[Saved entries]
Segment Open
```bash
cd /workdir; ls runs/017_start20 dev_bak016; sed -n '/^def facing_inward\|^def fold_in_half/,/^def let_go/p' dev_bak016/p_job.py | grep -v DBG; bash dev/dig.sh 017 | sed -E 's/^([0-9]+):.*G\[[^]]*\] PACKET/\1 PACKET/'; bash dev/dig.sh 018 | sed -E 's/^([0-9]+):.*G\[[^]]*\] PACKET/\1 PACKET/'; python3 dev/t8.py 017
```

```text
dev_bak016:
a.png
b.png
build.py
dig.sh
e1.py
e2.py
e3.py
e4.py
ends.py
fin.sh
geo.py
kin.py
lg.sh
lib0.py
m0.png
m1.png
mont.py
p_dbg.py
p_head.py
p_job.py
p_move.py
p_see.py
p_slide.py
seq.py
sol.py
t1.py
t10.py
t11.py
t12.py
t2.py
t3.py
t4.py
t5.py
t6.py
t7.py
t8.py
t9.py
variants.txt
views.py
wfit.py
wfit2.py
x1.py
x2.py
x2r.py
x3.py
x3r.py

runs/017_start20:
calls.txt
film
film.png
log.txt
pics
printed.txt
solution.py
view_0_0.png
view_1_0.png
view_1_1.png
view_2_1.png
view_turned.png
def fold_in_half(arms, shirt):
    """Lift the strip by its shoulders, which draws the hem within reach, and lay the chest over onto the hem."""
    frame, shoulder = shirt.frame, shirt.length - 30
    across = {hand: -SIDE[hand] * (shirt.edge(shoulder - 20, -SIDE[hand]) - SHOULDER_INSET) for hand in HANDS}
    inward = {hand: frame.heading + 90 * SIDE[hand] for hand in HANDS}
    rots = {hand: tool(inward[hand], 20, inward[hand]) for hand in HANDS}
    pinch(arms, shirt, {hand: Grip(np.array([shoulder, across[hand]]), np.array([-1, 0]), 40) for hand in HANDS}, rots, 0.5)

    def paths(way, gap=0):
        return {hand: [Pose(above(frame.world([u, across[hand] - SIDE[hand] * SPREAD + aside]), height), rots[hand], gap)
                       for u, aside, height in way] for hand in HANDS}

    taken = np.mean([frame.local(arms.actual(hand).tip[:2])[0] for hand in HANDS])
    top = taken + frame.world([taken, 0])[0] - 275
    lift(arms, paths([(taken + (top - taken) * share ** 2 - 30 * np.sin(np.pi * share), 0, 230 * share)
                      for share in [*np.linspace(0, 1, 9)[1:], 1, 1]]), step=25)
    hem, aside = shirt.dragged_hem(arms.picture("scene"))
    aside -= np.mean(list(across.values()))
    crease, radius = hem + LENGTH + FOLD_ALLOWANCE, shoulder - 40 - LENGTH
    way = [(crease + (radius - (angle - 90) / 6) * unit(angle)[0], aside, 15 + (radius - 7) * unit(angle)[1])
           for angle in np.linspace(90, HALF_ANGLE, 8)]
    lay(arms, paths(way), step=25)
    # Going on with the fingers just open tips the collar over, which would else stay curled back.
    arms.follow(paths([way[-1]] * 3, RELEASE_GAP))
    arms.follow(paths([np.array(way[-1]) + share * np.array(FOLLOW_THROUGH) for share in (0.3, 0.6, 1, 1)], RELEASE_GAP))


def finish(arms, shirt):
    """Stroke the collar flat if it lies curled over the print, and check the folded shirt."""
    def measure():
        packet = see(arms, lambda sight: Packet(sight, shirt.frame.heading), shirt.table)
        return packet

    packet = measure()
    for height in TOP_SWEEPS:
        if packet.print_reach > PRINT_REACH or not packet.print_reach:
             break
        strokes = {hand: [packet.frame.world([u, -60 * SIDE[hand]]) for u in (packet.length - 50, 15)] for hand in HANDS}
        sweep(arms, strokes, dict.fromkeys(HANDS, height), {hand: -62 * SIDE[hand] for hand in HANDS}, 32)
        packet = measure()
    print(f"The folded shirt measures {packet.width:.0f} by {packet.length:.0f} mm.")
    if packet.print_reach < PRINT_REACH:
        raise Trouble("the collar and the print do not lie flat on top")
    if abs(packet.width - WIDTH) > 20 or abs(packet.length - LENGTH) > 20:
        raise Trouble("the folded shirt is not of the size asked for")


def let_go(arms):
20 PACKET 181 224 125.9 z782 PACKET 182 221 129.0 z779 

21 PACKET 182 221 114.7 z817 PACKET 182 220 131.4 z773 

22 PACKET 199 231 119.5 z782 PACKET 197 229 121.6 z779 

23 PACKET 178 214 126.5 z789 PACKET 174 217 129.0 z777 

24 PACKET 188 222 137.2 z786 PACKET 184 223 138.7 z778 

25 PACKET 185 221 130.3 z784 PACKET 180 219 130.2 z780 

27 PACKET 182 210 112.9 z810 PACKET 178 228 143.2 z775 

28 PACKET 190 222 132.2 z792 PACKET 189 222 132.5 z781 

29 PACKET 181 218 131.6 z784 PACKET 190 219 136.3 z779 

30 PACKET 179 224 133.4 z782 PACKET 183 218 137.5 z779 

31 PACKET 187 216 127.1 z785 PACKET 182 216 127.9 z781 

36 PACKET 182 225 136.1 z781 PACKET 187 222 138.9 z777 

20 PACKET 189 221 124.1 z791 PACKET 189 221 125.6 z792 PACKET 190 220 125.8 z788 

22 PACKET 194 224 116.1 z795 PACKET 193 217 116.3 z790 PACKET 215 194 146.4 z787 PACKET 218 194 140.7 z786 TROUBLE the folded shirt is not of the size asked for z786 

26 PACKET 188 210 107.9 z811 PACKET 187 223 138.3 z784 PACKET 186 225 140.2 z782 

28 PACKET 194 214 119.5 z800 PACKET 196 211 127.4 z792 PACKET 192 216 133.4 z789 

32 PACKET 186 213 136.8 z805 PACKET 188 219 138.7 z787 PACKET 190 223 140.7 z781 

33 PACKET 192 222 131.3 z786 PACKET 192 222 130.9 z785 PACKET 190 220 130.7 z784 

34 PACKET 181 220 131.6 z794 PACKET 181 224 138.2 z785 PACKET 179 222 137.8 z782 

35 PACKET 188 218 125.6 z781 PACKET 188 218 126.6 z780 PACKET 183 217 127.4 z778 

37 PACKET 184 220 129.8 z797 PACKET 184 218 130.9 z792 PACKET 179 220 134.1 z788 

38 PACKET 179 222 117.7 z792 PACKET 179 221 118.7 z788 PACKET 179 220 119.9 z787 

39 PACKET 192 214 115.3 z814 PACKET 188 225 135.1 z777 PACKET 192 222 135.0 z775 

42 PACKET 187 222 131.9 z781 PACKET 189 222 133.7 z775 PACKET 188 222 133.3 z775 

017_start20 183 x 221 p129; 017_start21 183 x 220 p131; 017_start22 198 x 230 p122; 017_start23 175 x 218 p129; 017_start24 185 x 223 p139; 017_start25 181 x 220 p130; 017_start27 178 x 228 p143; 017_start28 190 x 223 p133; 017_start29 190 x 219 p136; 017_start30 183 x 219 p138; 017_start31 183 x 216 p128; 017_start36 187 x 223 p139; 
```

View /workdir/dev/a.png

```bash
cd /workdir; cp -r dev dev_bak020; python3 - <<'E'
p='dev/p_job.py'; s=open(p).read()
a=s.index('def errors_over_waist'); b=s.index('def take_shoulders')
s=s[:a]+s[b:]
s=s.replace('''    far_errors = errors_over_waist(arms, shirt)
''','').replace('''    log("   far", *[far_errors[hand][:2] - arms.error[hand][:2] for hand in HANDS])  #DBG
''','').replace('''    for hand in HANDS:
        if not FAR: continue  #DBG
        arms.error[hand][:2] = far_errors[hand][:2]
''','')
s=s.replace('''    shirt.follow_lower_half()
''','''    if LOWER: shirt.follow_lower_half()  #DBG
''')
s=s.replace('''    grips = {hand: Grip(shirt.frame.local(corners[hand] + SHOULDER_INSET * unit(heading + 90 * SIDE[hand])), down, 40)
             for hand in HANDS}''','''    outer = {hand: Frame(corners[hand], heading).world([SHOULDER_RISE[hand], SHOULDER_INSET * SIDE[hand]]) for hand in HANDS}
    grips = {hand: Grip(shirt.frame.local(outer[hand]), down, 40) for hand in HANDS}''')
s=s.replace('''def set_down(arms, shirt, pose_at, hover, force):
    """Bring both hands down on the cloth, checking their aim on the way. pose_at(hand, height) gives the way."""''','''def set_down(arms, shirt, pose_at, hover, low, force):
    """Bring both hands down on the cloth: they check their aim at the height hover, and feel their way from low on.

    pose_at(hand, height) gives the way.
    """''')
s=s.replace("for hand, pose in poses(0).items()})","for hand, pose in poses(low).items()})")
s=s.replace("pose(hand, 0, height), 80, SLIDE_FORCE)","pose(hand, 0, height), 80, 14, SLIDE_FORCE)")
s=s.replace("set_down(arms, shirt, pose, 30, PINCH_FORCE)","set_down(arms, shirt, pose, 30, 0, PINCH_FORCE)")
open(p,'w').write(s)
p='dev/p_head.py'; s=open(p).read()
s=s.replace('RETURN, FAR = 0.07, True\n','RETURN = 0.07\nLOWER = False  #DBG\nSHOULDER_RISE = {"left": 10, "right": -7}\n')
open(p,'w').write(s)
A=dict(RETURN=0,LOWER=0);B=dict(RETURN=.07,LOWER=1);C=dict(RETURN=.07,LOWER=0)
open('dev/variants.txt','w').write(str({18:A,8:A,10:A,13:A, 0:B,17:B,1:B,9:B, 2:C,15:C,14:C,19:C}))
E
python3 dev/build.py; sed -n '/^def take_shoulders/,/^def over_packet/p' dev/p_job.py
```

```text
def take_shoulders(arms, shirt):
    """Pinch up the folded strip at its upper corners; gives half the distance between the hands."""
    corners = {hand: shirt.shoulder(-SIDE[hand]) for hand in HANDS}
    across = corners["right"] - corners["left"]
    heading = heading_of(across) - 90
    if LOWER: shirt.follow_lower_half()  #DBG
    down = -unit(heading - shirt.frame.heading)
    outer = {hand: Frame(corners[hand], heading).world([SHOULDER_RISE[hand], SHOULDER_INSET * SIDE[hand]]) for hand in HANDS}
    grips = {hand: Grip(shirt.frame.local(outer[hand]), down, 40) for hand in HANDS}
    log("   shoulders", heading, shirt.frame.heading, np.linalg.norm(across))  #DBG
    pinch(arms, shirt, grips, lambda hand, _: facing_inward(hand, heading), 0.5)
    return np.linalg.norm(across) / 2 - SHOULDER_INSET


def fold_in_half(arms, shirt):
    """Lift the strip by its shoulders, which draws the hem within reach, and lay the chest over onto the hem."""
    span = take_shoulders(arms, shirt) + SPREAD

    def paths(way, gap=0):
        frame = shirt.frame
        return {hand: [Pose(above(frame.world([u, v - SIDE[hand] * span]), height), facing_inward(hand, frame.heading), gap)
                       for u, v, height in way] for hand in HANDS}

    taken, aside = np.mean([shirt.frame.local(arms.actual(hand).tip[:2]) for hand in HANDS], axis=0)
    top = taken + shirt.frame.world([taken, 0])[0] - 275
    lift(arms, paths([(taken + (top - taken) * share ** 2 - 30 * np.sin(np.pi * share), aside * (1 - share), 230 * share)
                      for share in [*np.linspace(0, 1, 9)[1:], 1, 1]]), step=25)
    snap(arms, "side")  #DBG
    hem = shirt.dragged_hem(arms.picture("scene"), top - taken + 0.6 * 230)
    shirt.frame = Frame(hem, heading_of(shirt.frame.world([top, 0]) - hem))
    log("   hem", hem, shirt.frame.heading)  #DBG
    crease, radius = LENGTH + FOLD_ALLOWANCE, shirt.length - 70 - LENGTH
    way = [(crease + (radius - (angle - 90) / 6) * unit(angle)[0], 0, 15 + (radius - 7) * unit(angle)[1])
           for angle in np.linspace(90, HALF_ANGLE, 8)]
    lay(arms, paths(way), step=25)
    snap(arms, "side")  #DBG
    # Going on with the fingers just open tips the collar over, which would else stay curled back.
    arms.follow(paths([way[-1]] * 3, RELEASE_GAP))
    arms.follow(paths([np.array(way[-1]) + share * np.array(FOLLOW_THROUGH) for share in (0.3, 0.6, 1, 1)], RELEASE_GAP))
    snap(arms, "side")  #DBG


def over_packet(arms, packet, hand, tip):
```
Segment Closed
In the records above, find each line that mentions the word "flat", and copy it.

    """Stroke the collar flat if it lies curled over the print, and check the folded shirt."""
        raise Trouble("the collar and the print do not lie flat on top")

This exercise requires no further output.